Os meios jurídicos previstos na presente Convenção completarão, sem os substituir, quaisquer outros meios jurídicos existentes em direito interno ou internacional.
ARTIGO II
Designação das Instituições
Cada Parte Contratante designará, no momento do depósito do instrumento de ratificação ou de adesão, uma ou mais autoridades administrativas ou judiciárias que exercerão em seu território as funções de Autoridades Remetentes.
Cada Parte Contratante designará, no momento do depósito do instrumento de ratificação ou adesão, um organismo público ou particular que exercerá em seu território as funções de Instituição Intermediária.
Cada Parte Contratante comunicará, sem demora, ao Secretário Geral das Nações Unidas, as designações feitas de acôrdo com as disposições dos parágrafos 1 e 2, bem como qualquer modificação a respeito.

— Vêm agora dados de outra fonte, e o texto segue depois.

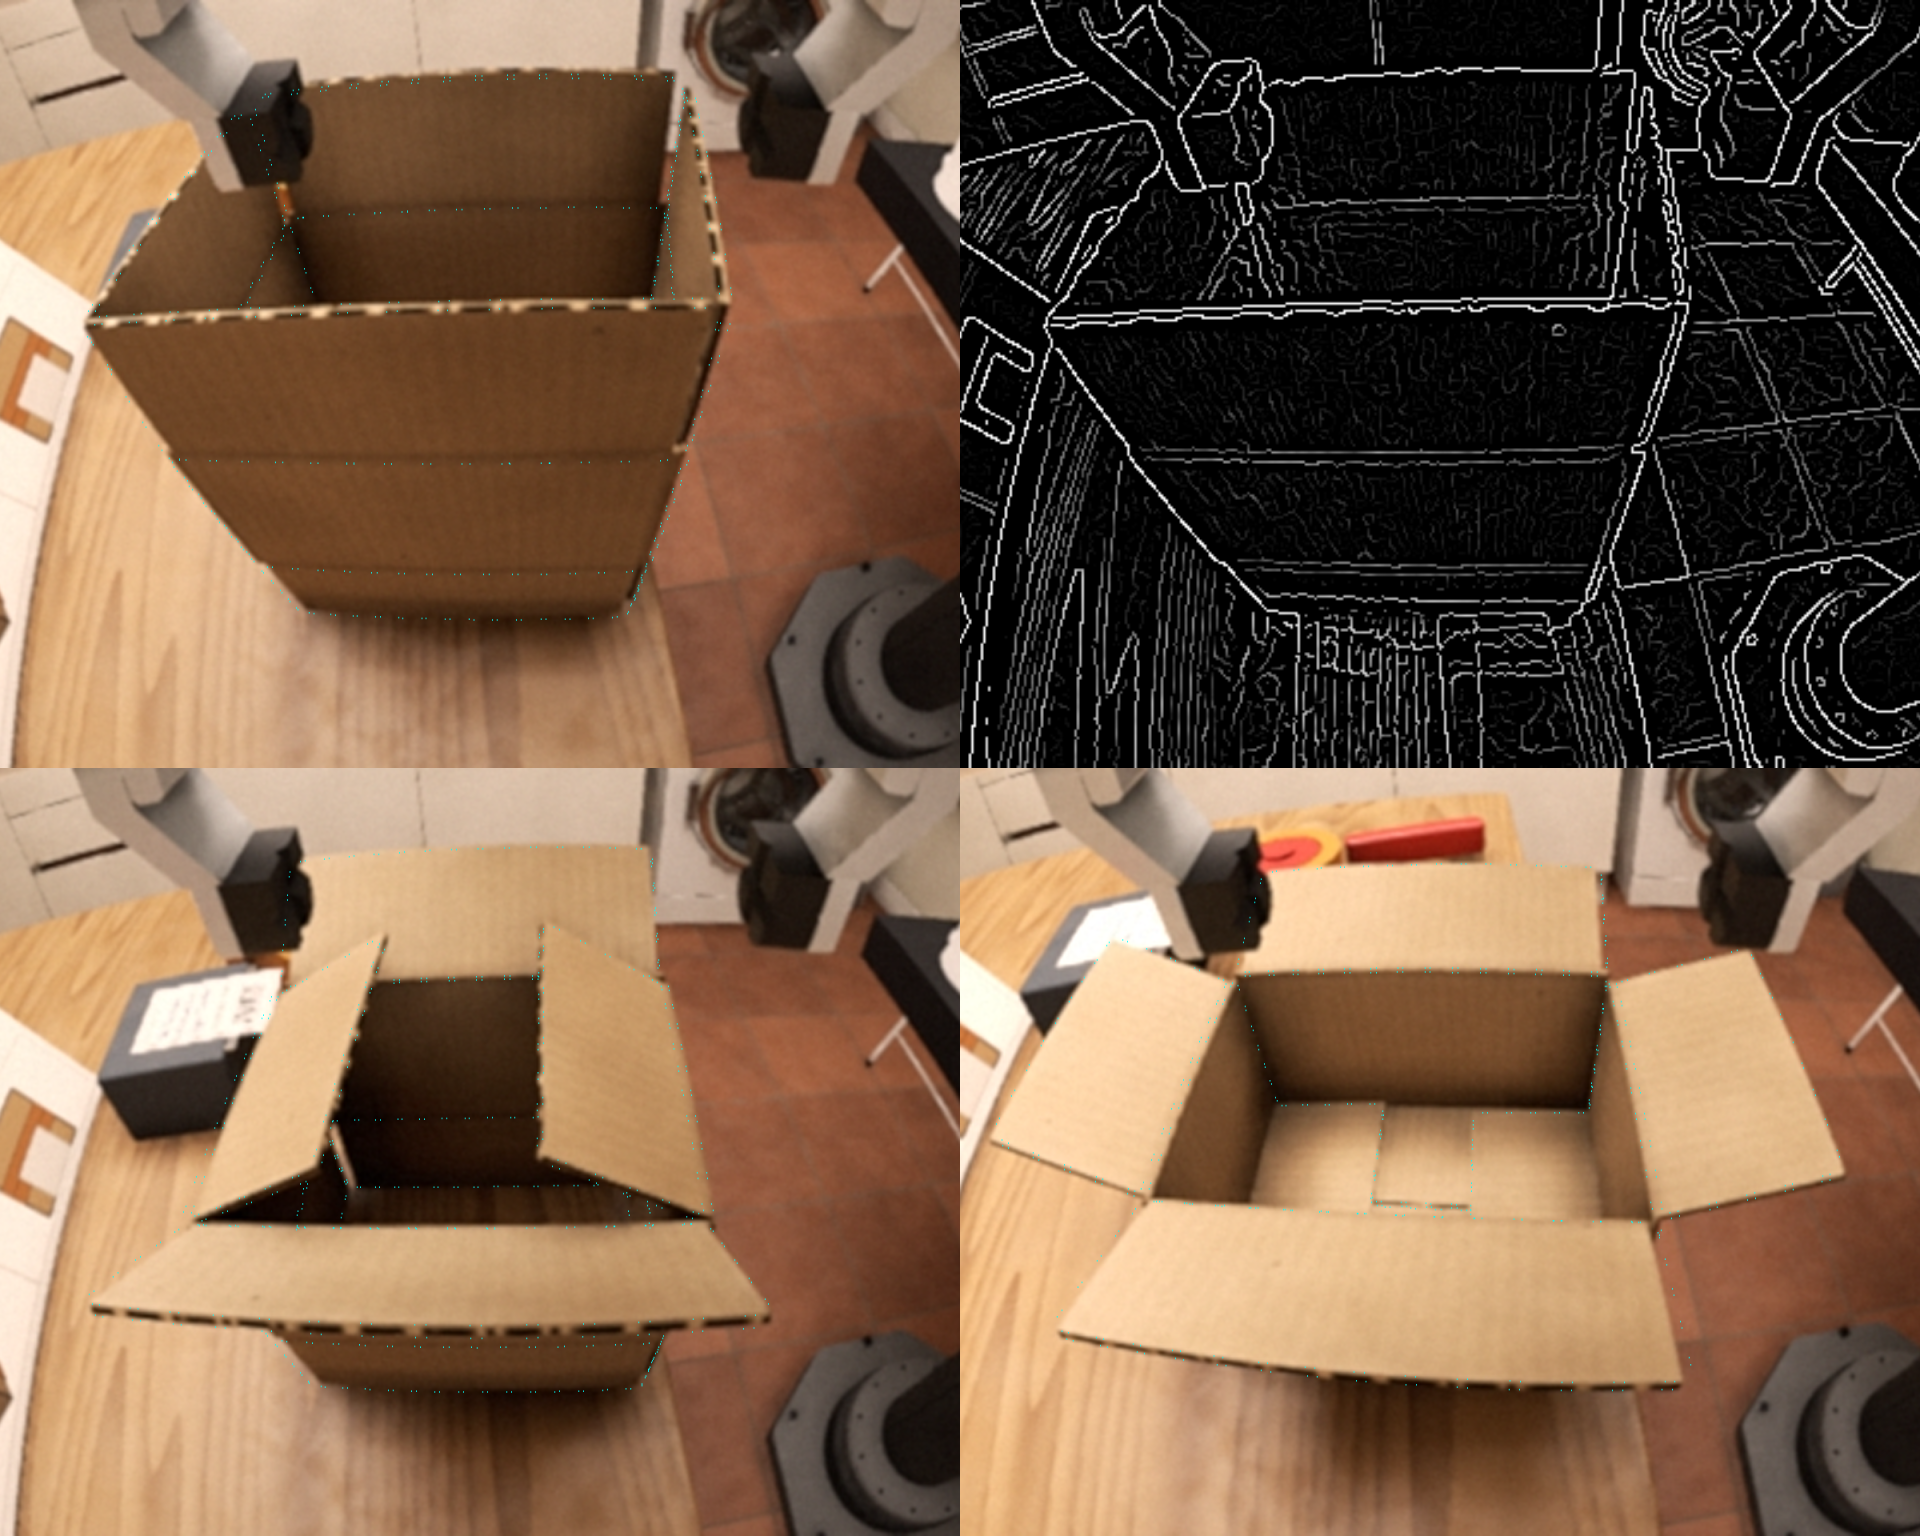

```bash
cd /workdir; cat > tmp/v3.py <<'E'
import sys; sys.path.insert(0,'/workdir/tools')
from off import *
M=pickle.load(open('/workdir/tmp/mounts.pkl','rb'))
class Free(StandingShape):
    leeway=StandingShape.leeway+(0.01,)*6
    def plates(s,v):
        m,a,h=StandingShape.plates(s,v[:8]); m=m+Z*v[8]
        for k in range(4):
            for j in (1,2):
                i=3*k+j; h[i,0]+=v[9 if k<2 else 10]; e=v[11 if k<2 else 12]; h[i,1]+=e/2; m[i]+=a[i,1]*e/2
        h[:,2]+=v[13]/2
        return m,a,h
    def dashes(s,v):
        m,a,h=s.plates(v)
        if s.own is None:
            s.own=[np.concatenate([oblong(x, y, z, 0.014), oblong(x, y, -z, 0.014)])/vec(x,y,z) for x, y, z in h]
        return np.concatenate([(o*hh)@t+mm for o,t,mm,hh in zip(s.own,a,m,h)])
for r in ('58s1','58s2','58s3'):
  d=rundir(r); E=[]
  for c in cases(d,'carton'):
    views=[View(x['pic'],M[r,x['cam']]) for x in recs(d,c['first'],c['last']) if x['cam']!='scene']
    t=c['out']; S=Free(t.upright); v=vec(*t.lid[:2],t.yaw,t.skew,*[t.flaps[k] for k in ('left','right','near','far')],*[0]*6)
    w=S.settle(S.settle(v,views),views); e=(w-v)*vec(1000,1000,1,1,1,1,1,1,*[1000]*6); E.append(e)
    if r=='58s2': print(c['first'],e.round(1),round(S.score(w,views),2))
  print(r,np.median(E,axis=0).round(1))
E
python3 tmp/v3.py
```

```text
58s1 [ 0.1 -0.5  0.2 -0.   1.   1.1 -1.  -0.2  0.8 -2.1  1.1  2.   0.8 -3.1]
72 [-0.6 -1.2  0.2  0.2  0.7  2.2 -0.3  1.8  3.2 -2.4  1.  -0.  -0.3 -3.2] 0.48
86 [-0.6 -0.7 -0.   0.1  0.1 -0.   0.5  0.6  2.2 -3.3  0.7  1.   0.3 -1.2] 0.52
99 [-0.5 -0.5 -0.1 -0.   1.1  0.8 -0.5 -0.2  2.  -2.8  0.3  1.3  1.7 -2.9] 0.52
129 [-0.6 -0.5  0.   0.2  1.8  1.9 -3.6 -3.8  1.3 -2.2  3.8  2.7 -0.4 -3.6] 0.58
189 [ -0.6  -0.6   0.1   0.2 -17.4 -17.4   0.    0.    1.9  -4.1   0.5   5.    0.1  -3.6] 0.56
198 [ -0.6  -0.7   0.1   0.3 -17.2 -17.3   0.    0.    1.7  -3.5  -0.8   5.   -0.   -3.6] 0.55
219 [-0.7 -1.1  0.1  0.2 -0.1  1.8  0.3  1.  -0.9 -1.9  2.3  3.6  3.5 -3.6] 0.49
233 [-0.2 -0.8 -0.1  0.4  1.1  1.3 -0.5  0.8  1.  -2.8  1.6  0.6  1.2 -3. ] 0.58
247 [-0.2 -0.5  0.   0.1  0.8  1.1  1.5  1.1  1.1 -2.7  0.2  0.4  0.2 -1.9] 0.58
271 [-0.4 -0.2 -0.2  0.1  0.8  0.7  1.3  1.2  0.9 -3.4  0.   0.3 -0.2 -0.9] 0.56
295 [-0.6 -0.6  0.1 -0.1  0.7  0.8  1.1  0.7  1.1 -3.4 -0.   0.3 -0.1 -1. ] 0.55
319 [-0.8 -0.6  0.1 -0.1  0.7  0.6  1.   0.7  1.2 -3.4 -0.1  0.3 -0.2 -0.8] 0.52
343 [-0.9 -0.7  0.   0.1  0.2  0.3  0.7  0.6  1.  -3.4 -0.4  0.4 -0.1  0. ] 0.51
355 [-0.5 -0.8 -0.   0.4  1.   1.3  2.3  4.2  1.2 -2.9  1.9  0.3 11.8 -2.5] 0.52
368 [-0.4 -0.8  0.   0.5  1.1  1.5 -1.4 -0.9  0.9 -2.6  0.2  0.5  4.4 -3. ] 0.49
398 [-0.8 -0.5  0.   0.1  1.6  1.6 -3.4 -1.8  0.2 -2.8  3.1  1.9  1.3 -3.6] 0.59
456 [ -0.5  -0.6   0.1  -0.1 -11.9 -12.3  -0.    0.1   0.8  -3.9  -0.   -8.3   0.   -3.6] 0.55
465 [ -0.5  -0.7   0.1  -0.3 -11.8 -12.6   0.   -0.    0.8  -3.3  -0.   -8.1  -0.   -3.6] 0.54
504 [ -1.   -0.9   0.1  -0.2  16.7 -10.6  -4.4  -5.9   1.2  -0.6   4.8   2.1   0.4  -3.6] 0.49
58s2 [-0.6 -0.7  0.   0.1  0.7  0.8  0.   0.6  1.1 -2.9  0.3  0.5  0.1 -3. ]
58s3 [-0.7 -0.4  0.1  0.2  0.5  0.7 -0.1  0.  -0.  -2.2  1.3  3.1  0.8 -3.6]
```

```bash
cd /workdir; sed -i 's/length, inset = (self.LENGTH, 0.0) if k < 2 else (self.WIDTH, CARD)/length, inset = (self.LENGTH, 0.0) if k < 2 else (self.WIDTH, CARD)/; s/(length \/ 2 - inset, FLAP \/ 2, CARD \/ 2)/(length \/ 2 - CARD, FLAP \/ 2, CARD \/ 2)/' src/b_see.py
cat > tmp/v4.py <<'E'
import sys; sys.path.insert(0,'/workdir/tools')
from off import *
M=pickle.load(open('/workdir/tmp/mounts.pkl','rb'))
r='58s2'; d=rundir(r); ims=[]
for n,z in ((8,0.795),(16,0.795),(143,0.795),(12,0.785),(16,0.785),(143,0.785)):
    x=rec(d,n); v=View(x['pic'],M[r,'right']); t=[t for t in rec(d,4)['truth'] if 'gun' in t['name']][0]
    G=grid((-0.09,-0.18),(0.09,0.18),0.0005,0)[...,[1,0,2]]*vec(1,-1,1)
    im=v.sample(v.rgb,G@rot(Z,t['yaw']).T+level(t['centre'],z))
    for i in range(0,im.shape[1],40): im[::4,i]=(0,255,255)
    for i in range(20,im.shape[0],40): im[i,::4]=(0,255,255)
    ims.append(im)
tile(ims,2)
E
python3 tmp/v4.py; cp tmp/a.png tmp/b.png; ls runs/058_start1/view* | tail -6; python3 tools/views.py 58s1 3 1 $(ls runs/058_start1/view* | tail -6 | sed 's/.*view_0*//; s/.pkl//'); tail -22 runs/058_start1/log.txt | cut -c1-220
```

As Autoridades Remetentes e as Instituições Intermediárias poderão entrar em contato direto com as Autoridades Remetentes e as Instituições Intermediárias das outras Partes Contratantes.
ARTIGO III
Apresentação do Pedido à Autoridades Remetente
Se o demandante se encontrar no território de uma Parte Contratante, doravante designada como o Estado do demandante, e o demandante se encontrar sob a jurisdição de outra Parte Contratante, doravante designada como o Estado do demandado, o primeiro poderá encaminhar um pedido a uma Autoridade Remetente do Estado onde se encontrar para obter alimentos da parte do demandado.
Cada Parte Contratante informará o Secretário Geral dos elementos de prova normalmente exigidos pela lei do Estado da Instituíção Intermediária para justificar os pedidos de prestação de alimentos, assim como das condições em que êstes elementos devem ser apresentados para serem admissívéis e das outras condições estabelecidas por lei.
O pedido deverá ser acompanhado de todos os documentos pertinentes, inclusive, se necessário fôr, de uma procuração que autorize a Instituição Intermediária a agir em nome do demandante ou a designar uma pessoa habilitada para o fazer; deverá ser igualmente, acompanhado de uma fotografia do demandante e, se possível, de uma fotografia do demandado.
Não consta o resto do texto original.